What software do you want to give them access to? What's the overall goal?
posted by Wild_Eep at 7:35 PM on September 10, 2010


What kind of software are we talking about? Stuff that needs a window server (GUI stuff, like Office/Photoshop), or command line/server stuff (web/DB servers)?
posted by mkultra at 7:36 PM on September 10, 2010


Response by poster: The software I have in mind is of two kinds, both GUI:

1) simple local apps (for example, copywriting or image editing ware)

2) apps that go online (for example, linkbuilding and sitebuilding apps)

Additionally, I'd like assistants to be able to draw on whatever docs and files I supply in order to use those apps-- so I'd like to make folders available to them also.

The overall goal is to make as many levels of my overall work-- including whatever software would go with those levels-- available to as many assistants as possible, so that I can shift as much as my time as possible to planning, creating, and devising. Or, put more precisely, I want to make as many tools and documents as possible available to others, in a way that's relatively secure, sandboxed, and independent of my supervision.
posted by darth_tedious at 8:46 PM on September 10, 2010


Best answer: Depending on what OSes you have access to, you might want to consider a Windows Terminal Server (available with Server 2003 and 2008) or possibly creating a VPN into your Windows machine with a dedicated login for your assistant(s).
I'm not very familiar with Amazon's web services, but they might be able to provide what you want without actually letting someone into your machine.
posted by fiercekitten at 10:51 PM on September 10, 2010 [1 favorite]

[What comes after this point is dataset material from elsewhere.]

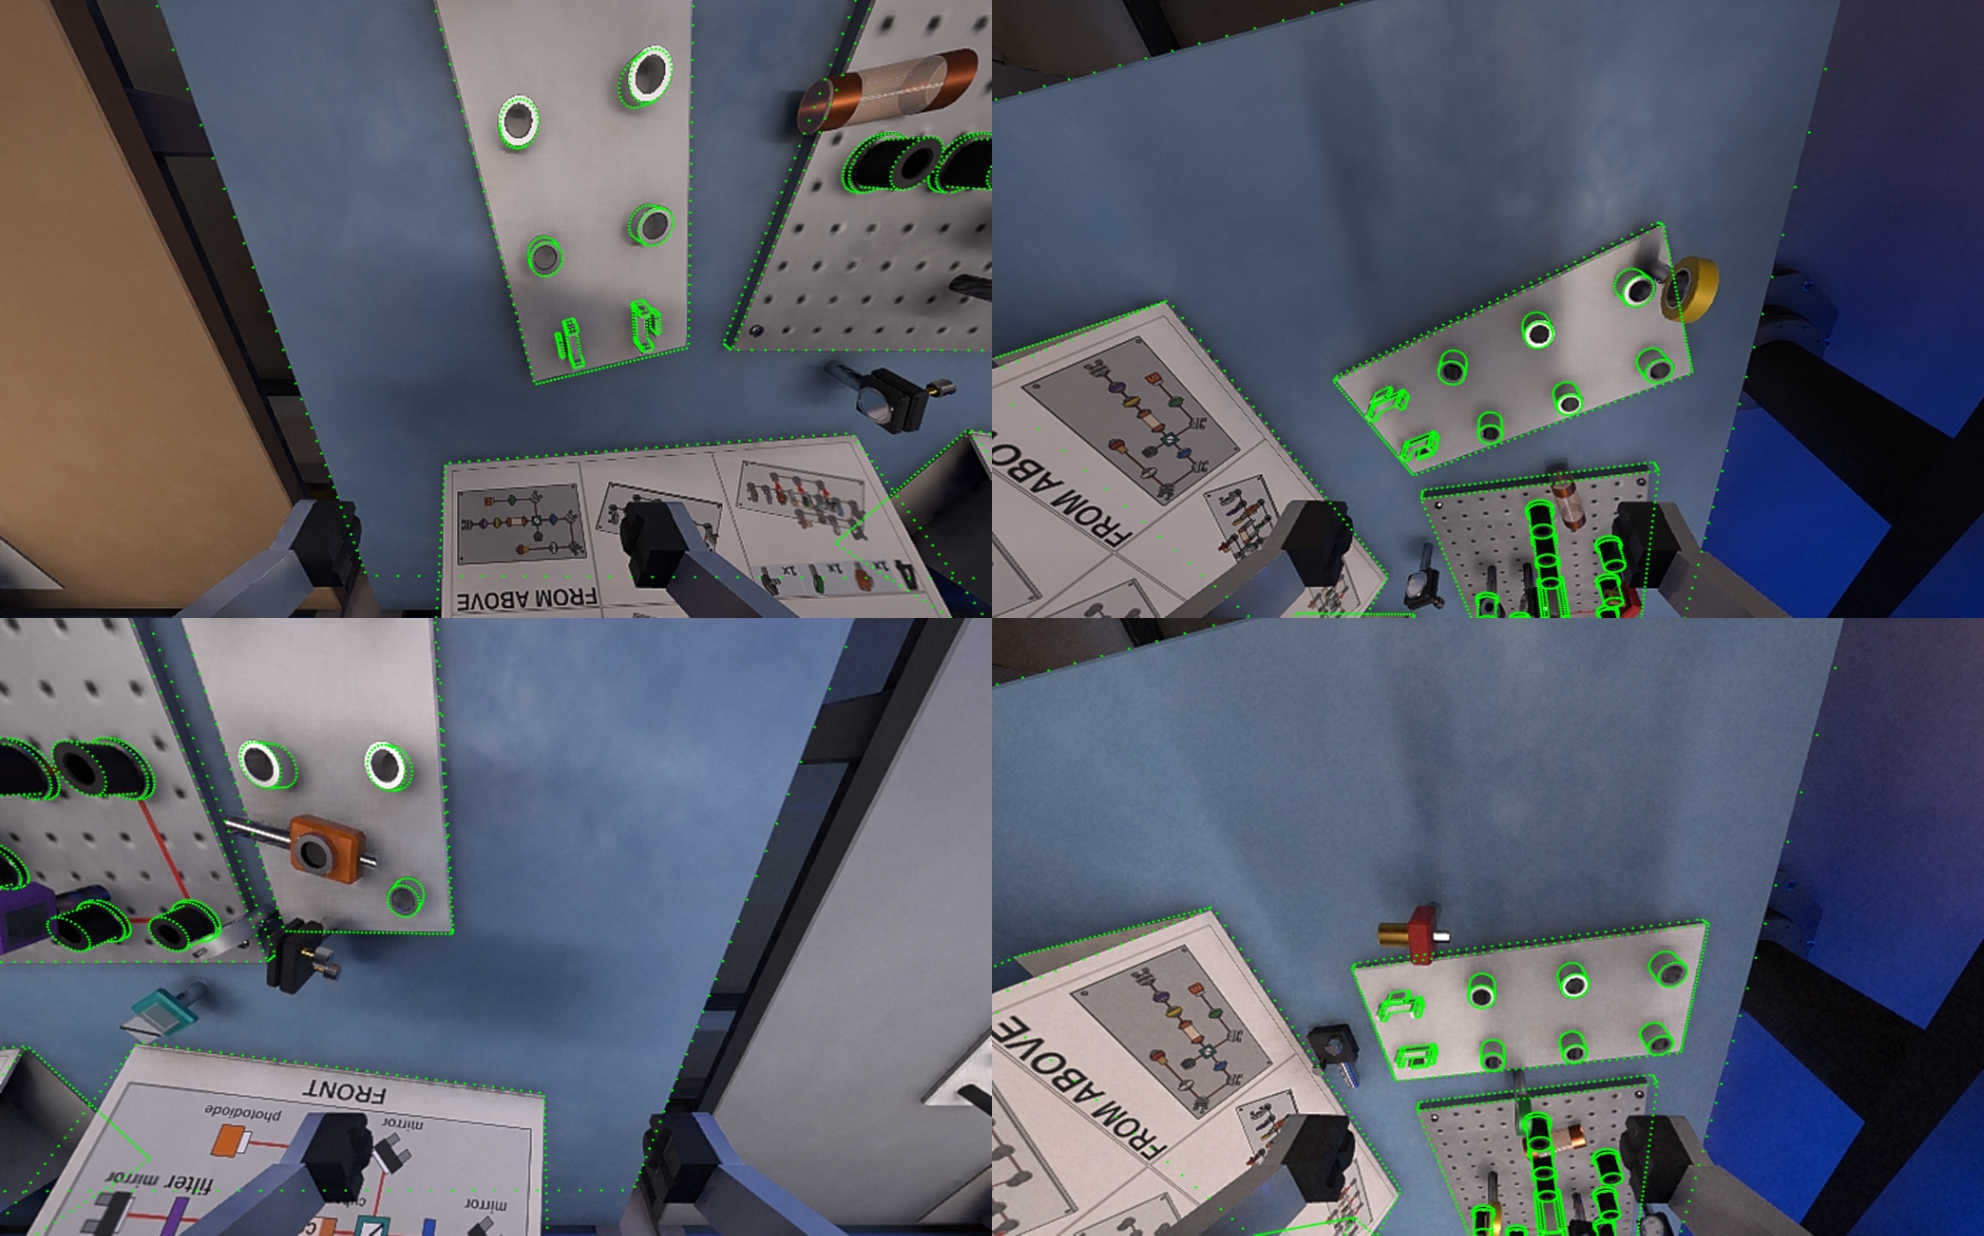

Have a look at Amazon's Elastic Compute Cloud (EC2) offering. Windows Server operating systems are available, and the ElasticFox extension for Firefox makes managing EC2 fairly painless.
posted by flabdablet at 3:44 AM on September 11, 2010


I was going to mention EC2. Does windows fine. But it can be expensive to run an EC2 node all month compared to low-end virtual servers.
posted by delmoi at 8:49 AM on September 11, 2010


Use a service like GoToMyPC ?
posted by pharm at 12:55 PM on September 11, 2010 [1 favorite]


Best answer: Rackspace Cloud also has Windows VPSes. Looks like ~$60/month to run one full-time. A few cheaper options are listed here and here.

A Windows VPS will usually be more expensive than a Linux VPS. If your apps run well under Wine, that might work, but it will be far more of a headache than setting up an actual Windows instance and using RDP.
posted by whatnotever at 1:51 PM on September 11, 2010 [1 favorite]


Best answer: Oh wow, this just came out but Amazon just released a thing called micro instances that are low-powered and cheaper then their previous smallest instance type. It only costs 3¢ an hour to run windows (2 cents for Linux) so you'll be able to run a windows server all month under low load.
posted by delmoi at 5:45 AM on September 12, 2010 [1 favorite]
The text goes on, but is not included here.